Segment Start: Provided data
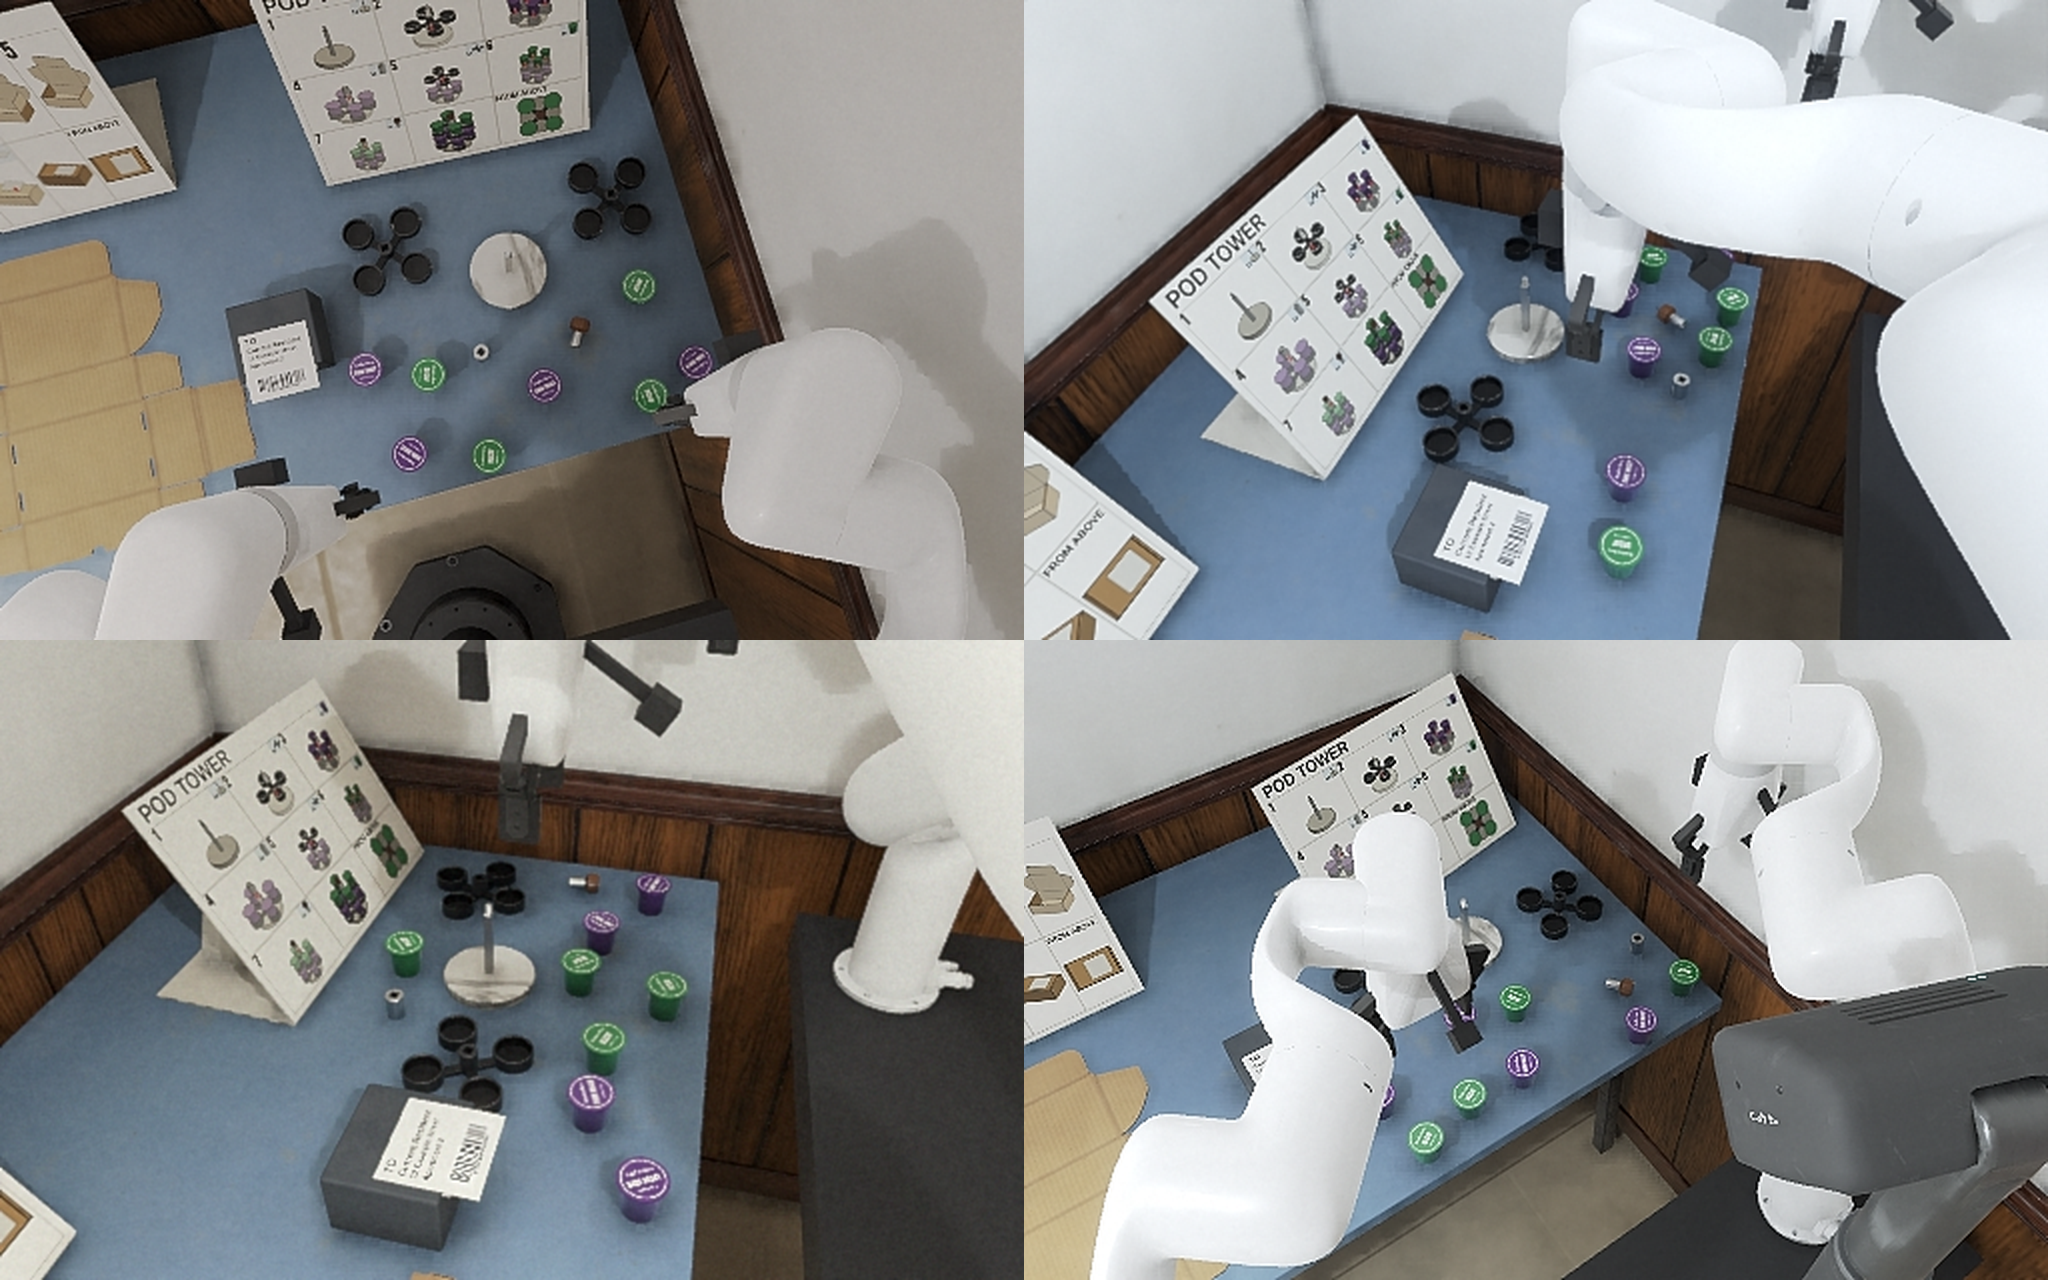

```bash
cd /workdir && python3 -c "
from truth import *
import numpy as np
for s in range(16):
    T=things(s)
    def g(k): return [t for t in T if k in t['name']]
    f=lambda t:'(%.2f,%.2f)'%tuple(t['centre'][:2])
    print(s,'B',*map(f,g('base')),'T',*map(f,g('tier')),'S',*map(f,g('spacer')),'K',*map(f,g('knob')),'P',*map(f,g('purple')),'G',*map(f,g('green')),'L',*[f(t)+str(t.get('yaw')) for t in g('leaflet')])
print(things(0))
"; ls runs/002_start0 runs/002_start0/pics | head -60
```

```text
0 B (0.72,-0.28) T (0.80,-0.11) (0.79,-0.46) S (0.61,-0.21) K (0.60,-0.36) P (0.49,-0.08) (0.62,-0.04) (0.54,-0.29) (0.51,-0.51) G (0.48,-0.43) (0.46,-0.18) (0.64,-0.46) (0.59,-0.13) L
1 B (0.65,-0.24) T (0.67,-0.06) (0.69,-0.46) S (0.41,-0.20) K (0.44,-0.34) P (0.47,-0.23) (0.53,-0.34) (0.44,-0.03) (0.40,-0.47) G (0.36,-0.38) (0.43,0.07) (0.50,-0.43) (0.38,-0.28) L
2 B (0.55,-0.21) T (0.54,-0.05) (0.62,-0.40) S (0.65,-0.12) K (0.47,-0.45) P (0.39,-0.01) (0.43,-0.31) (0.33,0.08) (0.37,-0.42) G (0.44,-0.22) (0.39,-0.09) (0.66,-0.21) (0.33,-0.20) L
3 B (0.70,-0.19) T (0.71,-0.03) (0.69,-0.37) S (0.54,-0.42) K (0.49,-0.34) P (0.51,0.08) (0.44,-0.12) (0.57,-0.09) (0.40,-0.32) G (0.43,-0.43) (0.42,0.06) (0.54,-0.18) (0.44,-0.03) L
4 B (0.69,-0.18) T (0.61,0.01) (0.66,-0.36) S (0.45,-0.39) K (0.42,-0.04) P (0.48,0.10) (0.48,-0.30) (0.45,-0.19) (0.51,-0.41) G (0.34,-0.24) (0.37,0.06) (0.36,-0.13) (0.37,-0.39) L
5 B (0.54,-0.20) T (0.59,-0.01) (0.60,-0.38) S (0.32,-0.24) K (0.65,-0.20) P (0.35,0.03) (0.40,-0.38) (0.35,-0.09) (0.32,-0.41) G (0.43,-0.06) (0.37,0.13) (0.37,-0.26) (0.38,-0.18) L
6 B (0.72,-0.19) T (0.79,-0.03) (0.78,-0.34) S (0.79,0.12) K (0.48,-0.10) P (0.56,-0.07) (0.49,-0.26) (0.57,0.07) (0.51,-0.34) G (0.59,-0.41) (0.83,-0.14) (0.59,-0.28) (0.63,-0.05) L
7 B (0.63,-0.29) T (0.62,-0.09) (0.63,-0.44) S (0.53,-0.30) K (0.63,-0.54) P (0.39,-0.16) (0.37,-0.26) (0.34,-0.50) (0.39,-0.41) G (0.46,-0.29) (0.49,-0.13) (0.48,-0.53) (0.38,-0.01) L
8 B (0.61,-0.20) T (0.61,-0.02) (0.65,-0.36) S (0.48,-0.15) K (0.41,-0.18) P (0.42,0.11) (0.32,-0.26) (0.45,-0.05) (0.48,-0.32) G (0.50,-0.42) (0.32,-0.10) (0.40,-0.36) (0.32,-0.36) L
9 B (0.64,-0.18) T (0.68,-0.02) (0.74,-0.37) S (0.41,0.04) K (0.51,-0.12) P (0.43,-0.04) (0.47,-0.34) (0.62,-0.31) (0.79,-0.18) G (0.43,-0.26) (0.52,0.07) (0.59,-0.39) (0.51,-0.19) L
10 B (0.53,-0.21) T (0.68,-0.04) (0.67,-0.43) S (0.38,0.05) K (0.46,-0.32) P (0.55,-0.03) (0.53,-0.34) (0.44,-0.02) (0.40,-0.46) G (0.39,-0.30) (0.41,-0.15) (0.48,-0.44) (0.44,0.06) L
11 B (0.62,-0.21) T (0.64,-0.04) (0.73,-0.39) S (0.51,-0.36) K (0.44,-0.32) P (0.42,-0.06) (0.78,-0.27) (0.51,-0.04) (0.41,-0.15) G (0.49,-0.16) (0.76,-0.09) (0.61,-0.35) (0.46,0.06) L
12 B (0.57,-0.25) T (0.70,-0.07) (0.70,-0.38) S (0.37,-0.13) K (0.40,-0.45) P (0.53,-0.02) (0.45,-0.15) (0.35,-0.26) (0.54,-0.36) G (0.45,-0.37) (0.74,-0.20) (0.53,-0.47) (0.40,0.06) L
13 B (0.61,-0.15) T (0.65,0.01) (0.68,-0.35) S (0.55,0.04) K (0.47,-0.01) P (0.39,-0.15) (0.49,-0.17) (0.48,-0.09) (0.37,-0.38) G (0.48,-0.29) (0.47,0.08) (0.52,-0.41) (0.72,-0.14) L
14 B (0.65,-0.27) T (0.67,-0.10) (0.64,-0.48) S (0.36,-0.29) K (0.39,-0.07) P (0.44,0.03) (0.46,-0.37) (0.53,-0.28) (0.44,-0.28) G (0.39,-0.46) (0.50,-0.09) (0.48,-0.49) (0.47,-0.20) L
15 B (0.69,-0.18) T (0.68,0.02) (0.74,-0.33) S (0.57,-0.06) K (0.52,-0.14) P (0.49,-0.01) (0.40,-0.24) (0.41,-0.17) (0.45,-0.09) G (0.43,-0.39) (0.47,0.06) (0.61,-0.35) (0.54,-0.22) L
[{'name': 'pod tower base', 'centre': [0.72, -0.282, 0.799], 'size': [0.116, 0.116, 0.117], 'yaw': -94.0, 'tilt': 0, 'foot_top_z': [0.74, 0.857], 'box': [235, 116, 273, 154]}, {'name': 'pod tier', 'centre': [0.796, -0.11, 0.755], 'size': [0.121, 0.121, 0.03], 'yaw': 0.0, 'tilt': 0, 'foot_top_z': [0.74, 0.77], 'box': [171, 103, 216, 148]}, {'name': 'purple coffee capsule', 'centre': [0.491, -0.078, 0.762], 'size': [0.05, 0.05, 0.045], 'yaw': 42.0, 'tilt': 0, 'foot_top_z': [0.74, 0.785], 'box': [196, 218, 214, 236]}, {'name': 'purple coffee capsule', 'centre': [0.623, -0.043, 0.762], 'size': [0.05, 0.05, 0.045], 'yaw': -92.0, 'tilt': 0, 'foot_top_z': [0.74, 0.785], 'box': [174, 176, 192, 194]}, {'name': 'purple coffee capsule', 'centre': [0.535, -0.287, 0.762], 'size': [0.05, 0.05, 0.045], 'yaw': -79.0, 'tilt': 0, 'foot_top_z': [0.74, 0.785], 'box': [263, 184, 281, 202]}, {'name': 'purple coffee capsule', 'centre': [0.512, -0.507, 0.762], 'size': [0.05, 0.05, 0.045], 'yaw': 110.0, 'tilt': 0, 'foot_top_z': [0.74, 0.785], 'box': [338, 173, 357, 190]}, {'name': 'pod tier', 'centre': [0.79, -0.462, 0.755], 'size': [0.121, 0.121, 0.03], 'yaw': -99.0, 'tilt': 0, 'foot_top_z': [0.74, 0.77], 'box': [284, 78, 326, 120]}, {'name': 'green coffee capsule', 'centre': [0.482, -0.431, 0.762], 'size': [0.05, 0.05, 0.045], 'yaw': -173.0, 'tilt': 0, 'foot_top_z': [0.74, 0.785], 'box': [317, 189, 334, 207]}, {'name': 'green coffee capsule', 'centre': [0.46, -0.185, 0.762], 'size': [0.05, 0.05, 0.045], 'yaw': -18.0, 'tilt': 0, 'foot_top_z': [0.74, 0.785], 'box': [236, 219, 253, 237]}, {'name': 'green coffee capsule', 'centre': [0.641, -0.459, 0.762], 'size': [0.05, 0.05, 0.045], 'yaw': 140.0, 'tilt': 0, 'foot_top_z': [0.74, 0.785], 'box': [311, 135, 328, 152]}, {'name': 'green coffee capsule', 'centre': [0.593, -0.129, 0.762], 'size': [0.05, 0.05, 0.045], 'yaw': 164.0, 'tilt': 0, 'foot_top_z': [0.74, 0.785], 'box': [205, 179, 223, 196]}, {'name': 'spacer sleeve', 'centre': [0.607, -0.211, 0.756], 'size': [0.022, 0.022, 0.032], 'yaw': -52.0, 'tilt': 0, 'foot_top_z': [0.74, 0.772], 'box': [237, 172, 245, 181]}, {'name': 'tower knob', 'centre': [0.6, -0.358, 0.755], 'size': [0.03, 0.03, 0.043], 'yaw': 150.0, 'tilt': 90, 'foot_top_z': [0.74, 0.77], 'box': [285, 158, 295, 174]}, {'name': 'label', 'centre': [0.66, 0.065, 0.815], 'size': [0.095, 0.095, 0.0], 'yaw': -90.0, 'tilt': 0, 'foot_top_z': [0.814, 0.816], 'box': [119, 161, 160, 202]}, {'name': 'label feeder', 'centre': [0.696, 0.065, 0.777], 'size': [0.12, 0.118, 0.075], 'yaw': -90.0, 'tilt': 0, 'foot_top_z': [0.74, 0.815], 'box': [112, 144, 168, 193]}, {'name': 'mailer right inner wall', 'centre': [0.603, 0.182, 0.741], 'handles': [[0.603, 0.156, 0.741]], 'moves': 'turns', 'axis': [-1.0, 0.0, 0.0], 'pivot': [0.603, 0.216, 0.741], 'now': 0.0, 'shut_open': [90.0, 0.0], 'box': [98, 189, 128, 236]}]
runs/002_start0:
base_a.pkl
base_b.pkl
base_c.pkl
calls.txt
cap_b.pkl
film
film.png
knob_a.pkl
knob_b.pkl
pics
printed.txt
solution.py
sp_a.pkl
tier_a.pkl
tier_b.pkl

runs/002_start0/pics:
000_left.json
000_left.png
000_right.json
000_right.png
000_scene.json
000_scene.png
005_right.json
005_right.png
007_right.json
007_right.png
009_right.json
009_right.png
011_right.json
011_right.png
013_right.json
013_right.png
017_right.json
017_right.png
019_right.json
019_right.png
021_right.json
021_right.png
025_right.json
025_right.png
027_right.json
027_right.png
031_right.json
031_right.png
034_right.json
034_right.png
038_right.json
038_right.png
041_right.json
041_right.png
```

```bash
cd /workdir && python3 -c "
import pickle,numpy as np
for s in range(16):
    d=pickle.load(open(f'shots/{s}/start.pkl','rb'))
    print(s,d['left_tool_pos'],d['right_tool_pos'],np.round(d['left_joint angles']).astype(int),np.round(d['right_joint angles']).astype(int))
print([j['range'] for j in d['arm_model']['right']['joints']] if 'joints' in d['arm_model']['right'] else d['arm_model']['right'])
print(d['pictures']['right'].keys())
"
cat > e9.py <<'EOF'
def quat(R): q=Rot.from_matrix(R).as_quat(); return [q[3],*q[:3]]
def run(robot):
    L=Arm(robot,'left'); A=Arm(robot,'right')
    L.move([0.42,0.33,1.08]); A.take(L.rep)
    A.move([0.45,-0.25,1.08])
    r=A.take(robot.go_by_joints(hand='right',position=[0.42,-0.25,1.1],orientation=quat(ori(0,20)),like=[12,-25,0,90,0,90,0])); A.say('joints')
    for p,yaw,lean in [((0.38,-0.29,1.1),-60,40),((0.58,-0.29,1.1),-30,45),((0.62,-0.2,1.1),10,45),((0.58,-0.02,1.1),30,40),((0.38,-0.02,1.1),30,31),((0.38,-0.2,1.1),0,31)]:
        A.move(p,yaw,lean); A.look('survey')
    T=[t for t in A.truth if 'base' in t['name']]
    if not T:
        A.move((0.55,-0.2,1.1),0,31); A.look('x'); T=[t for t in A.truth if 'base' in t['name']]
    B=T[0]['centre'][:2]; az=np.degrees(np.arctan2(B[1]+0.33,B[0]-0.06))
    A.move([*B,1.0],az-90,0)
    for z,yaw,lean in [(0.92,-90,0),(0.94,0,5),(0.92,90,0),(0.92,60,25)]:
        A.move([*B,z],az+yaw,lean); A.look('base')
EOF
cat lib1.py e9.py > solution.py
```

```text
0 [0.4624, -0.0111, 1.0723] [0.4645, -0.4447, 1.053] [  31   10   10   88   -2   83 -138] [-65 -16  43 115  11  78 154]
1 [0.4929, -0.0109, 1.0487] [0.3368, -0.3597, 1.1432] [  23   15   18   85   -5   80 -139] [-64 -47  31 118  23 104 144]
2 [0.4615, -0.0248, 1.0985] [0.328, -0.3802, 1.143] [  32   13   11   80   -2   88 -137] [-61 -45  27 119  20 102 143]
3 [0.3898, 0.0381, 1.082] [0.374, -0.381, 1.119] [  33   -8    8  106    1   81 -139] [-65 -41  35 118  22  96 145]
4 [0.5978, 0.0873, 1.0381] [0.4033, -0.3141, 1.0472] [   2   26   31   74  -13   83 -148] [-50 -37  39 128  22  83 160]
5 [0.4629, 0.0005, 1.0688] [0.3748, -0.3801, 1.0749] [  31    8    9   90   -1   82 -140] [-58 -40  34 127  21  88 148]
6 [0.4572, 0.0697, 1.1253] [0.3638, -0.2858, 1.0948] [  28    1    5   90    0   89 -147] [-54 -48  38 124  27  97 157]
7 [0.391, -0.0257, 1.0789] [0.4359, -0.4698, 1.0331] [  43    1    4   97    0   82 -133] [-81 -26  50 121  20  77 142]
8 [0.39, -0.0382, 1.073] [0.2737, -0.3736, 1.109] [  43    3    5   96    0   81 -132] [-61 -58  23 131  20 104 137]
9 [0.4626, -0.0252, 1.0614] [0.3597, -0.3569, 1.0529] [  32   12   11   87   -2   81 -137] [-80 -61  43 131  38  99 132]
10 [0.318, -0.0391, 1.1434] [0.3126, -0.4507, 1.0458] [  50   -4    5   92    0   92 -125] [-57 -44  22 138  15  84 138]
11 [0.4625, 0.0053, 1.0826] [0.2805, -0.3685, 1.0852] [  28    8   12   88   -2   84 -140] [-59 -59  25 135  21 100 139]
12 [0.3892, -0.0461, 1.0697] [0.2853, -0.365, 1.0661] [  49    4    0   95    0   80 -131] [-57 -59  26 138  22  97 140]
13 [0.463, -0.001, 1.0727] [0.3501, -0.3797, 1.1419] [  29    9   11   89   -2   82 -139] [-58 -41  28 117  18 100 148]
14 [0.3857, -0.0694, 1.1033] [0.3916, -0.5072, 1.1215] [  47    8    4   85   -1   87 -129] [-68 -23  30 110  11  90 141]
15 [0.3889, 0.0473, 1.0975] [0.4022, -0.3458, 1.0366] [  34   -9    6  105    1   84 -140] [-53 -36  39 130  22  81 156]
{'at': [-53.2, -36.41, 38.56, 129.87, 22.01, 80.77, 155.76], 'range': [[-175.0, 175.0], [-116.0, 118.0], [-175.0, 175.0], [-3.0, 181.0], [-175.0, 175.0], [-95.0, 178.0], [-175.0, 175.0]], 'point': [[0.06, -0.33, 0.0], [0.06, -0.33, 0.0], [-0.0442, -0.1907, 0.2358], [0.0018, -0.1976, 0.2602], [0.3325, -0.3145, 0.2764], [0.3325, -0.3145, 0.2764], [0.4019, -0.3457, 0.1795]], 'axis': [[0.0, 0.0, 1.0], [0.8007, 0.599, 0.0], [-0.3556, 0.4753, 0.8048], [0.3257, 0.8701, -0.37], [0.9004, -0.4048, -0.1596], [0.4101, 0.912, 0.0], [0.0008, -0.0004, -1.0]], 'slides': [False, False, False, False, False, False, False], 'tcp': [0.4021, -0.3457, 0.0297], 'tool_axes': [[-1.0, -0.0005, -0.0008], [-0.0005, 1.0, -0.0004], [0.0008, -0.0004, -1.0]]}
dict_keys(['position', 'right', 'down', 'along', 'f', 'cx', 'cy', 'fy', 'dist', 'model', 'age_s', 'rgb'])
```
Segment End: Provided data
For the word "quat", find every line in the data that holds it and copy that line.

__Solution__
def quat(R): q=Rot.from_matrix(R).as_quat(); return [q[3],*q[:3]]
    r=A.take(robot.go_by_joints(hand='right',position=[0.42,-0.25,1.1],orientation=quat(ori(0,20)),like=[12,-25,0,90,0,90,0])); A.say('joints')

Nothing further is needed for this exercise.